It just blows my mind the way Rust comes together out of chaos, the
way every contributor who touches it leaves a little bit of themselves
in Rust. And the influence of Guillaume Gomez (aka imperio, aka
@GuillaumeGomez) is evident everywhere you look in Rust.
Guillaume appeared on the Rust scene in 2015 like a whirlwind,
identifying an area of the project in need of help - documentation -
and dedicating himself to raising the quality levels in every way he
could. That's how you make a niche for yourself in a project, and
today Guillaume is a member of the docs team, and recognized as
one of the prime motivators of Rust documentation
improvements.
He has done so much, I'm going to miss a lot of it. But here goes.
He has made 600 commits to rust-lang/rust.
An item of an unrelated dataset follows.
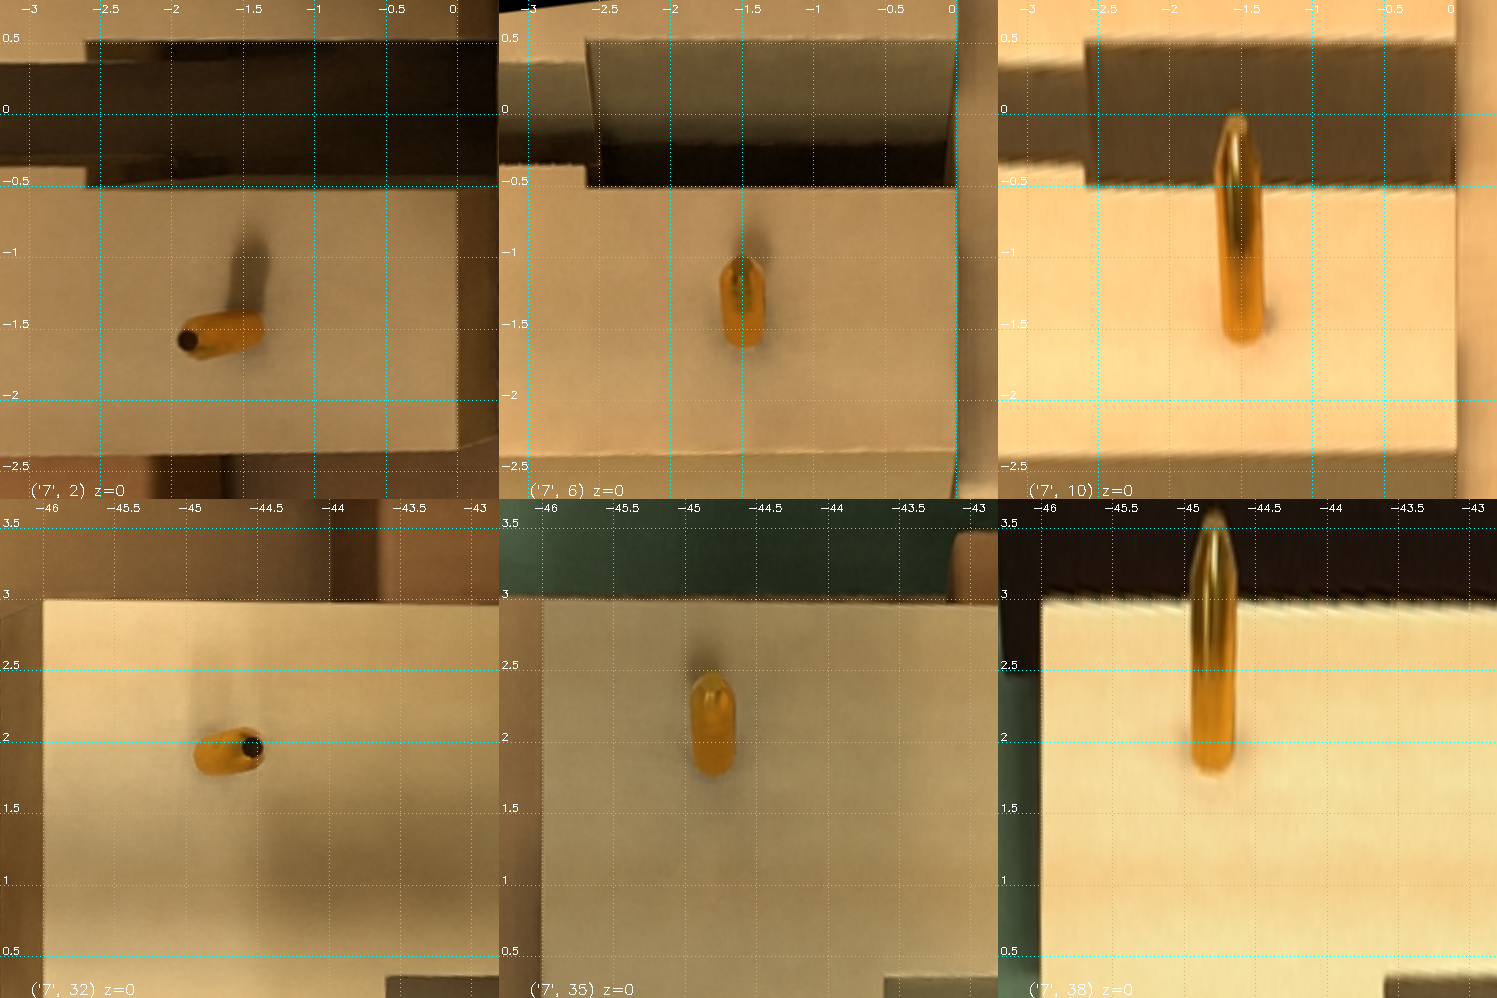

By GitHub's
accounting that puts him at #15 on the contributor list.
In his time on Rust he has maintained This Week in Rust
Docs, a thankless but important service to the Rust community.
He has been the main driver behind the system of extended
diagnostics in the compiler, the campaign to improve the error
handling ui, and for the improved handling of error codes
generally.
He is one of the few people who has been driven to make significant
improvements to rustdoc over the years, often overcoming major
technical and social challenges to do so, such as in this excellent
improvement to the debuggability of rustdoc test output, this
improvement to rustdoc's customization, the replacement of
hoedown with pulldown-cmark, and teaching rustdoc about
"compile-fail".
But that's not all.
Guillaume is also the major force behind gtk-rs, the Rust bindings
to GTK+. And with his GTK+ expertise, he has acted as liason between the
Rust communities and the GNOME communities, graciously attending a
hackfest earlier this year to help advance the state of GNOME/Rust
integration.
Seriously, Guillaume is a tireless Rust advocate, and the advancements
he has made to Rust are pretty stunning. Buy this man a beer.